Dear diary,
I’ve heard that all the wealthy computer nerds are trying to invent a way to plant a microchip inside our brain, so that they can read our thoughts and control our bodies directly. I’ve always been fascinated by the debate about free will: do we have it or not? No matter how you answer the question, I’m left puzzled. If we do indeed possess volition, then why does this freedom feel so predetermined? On the other hand, if we are all just miserable slaves to nature, and our actions are but the result of natural laws playing out as they must, then why do I feel like I’m always choosing to behave so ignobly?
I notice that, in each case, I used the word “feel.” Life feels at once predestined and freewheeling. This could be good news: for if the computer nerds do end up chipping our brains, we might like this new shackled mind-life even more than our current “unplugged” existence; all they’d need to do is program us to emote deep joy for our enslavement. Like Hamlet reported about his good friends Rosencrantz and Guildenstern, when he sent them off on a mission to get themselves executed: “They do make love to this employment.” It matters not who’s pulling our strings and for what end, as long as we like the dance that we are doing.
Our computer-nerd overlords don’t have the same problem with us that the god Yahweh had with his human slaves in the pleasure garden. For he, the priests assure us, desired for humankind to have the freedom to choose whether to obey or disobey their maker: Yahweh did not want their fealty to be forced. But our computer-nerd overlords are free from such compunctions: if they had been in Yahweh God’s place, they would simply have made it impossible for humans to sin.
Now the chink in the armor of my optimism is that I’m assuming our computer-nerd overlords will care enough to make us feel blissful about obeying them. This is naive of me. Why would a parasite that suffers no remorse when usurping volition care how its host feels about being conquered? These computer-nerd overlords of ours seem, on the contrary, far more likely to preset our feelings to “endless unpleasure.”
The question is: Can you truly take over the mind of another being without yourself feeling that being’s feelings? How can you achieve total mind control without “becoming what you behold,” as it were, since emotions are an integral part of the mind? The answer will probably be that they don’t care if their control is absolute: they only require enough access to our will so that they may compel us to do all their dirty work.

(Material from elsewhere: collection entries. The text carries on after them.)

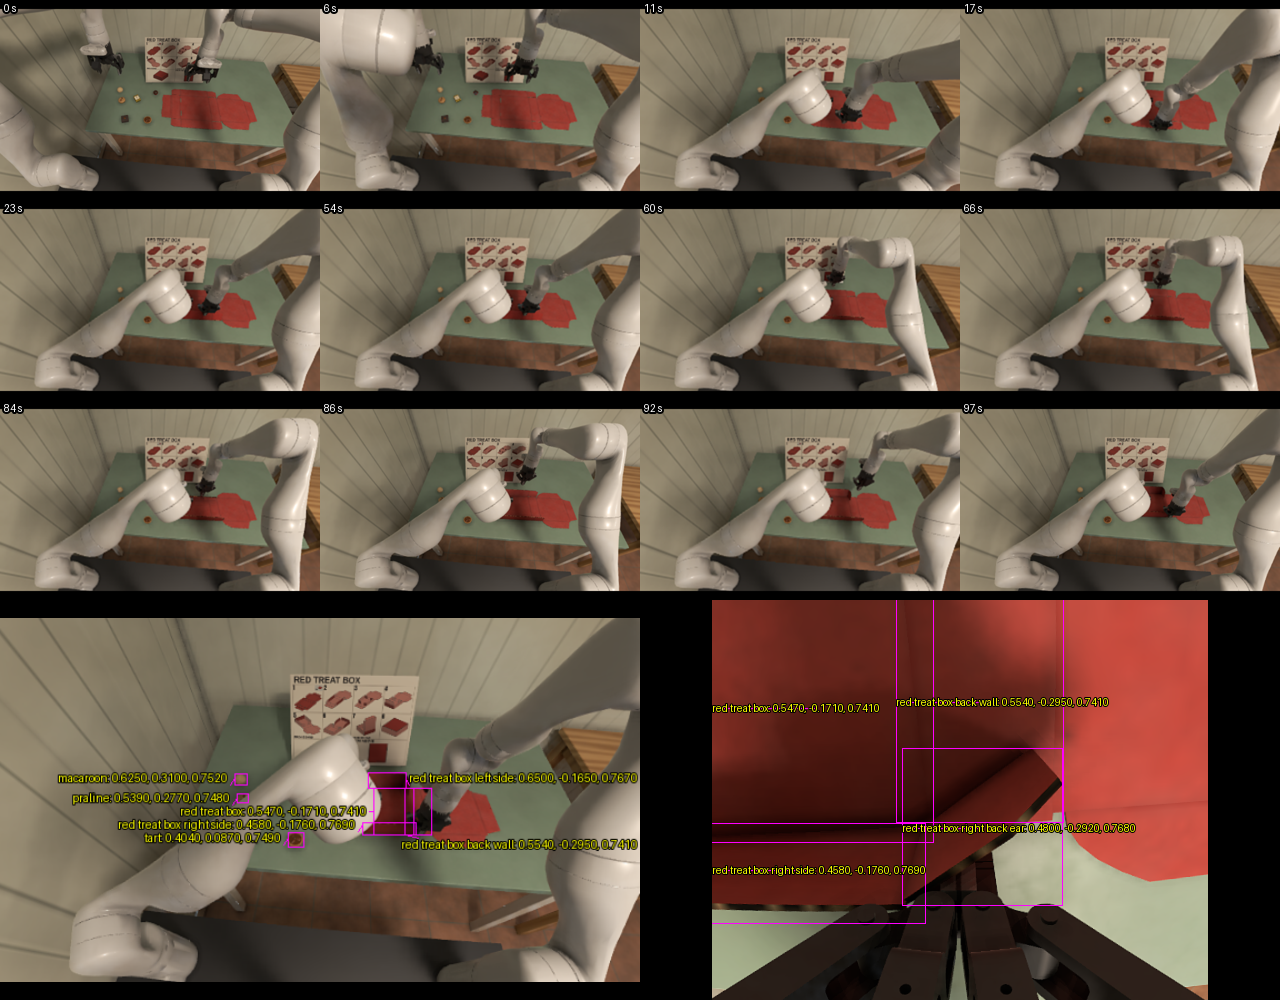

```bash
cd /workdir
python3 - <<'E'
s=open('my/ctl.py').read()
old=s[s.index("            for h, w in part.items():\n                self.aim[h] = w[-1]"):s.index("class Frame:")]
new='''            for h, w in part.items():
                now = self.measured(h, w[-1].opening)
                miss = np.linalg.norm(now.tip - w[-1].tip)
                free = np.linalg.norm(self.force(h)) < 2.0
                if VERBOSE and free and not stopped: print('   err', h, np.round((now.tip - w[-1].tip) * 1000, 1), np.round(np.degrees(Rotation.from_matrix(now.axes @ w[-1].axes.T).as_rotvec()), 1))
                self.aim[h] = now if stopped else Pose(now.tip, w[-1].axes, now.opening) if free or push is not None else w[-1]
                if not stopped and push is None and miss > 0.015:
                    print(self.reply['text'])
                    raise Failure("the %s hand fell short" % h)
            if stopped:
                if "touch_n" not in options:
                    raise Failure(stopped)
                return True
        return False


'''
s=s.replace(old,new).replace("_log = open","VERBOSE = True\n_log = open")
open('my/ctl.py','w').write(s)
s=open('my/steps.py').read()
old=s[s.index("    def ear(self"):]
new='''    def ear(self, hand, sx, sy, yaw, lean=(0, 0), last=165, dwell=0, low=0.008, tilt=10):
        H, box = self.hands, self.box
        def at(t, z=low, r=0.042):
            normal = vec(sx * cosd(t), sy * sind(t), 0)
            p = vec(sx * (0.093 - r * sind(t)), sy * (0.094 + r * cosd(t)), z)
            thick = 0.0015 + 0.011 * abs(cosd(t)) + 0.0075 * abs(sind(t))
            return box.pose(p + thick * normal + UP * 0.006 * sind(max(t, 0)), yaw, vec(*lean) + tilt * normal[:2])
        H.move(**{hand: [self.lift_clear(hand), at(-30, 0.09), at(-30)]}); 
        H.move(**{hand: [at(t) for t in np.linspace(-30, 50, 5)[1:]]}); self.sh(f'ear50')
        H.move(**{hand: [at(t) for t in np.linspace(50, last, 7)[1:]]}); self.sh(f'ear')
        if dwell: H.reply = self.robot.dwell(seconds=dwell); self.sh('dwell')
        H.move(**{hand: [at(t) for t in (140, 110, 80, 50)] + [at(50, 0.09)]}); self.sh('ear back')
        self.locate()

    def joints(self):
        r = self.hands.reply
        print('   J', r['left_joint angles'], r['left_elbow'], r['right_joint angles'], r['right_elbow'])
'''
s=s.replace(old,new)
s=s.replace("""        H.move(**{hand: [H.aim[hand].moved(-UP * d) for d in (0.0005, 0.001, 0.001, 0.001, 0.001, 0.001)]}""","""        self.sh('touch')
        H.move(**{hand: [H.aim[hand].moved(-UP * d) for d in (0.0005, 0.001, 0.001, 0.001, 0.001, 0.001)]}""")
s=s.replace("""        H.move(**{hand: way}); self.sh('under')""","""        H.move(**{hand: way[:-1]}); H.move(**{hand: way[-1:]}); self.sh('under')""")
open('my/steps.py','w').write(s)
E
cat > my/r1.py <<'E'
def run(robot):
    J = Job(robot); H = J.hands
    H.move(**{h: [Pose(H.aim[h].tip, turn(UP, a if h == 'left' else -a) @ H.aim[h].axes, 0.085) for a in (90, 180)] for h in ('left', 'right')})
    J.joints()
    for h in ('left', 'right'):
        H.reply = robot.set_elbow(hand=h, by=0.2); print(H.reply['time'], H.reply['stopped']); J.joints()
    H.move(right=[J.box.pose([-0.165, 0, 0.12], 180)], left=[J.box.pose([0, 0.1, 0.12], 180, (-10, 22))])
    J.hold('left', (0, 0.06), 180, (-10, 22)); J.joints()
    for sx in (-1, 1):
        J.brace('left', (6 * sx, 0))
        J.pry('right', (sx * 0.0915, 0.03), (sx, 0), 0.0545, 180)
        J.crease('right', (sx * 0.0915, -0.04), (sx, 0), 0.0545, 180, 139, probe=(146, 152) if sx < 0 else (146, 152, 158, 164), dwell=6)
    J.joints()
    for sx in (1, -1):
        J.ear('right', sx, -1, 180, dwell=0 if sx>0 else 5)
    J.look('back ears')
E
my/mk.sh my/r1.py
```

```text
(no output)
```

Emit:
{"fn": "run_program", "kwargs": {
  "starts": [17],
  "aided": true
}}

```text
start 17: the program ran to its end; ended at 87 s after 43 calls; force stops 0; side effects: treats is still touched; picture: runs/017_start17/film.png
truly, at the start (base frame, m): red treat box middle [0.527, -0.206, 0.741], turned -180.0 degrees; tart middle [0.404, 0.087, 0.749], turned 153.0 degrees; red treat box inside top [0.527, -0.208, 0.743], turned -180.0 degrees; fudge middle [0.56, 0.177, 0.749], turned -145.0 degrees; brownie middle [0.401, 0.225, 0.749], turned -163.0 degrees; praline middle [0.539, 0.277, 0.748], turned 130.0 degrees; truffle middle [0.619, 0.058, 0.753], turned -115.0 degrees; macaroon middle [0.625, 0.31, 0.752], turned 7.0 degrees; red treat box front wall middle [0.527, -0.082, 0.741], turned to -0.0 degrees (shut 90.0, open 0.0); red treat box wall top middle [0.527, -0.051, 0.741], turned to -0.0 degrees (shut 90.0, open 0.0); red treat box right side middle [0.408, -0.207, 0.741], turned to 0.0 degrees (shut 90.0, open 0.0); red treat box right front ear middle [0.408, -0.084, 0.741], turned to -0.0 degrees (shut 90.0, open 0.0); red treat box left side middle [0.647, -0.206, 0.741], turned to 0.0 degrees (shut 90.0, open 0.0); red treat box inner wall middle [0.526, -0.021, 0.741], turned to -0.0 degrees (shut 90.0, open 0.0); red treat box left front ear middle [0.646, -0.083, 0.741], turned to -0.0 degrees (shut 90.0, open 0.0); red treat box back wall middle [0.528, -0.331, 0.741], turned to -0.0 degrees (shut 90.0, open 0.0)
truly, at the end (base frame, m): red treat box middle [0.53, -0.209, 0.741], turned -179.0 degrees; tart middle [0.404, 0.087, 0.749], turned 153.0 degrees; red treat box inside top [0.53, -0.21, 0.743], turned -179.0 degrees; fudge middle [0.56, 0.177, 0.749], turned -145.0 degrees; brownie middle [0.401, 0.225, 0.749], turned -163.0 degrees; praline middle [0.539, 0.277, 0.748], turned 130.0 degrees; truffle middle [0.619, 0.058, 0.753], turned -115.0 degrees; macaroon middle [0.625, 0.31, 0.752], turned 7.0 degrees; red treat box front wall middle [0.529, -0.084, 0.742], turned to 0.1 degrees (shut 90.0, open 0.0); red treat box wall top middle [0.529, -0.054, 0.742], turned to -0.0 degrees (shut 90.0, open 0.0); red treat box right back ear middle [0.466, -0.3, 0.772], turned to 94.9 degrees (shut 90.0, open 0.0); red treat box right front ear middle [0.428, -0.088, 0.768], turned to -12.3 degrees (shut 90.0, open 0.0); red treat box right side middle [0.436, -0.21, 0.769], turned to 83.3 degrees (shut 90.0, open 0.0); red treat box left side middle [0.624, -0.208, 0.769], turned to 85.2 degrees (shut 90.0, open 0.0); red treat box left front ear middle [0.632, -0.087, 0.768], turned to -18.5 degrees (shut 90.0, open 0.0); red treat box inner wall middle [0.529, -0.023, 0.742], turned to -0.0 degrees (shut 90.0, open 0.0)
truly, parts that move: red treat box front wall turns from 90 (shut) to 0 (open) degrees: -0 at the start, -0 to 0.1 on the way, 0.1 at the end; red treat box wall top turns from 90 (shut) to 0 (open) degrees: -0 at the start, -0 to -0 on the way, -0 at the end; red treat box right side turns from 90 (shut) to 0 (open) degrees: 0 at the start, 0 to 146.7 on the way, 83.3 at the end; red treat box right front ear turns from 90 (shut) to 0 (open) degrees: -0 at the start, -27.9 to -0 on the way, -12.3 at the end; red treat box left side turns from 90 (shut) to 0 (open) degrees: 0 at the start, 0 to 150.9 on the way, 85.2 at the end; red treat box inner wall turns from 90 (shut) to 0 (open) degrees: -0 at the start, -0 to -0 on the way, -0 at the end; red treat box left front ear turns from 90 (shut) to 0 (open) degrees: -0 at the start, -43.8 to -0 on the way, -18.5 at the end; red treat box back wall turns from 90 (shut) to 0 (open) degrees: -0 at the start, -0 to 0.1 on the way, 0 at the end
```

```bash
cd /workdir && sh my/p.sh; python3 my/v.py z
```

Yes, that’s the rub. They’re not trying to be us; they only wish to move us around. It’s the same relationship that mankind has always established with other animals. A cowboy is not interested in what his horse dreamt about last night; he just needs the beast to trot him to the saloon. And does any keeper care for the wise counsel that his bees are conveying to him through their dancing? No: beekeepers simply grab the honey and run.
Also, think about which came first: the chicken or the egg. (Instead of asking WHY, maybe we should be questioning exactly WHAT crossed the road. And recall that “the other side” is a euphemism for the afterlife.)
Perhaps we already are commandeered by computer-folk. We might not know it, because we’ve been programmed to misremember. But even if this is not the case, one point is certain: Something is operating us, and it ain’t altogether ourselves. To err is human; it is also irreconcilable with intention. Think of anyone, after performing a shameful act, exclaiming “I don’t know what got into me.”
Is this the evidence of a wireless remote control having been employed? No, it just means that volition is incommensurate with reality. If one’s arrow fails to hit the target, it doesn’t necessarily prove that a counterforce willed the shot astray; it could just mean that our aim is off. Nevertheless, as John’s Jesus says, the wind is God, blowing wherever he desires, and constantly at odds with our hopes and dreams.
Why is God such a trickster? That’s a question that I should tackle in a future lecture.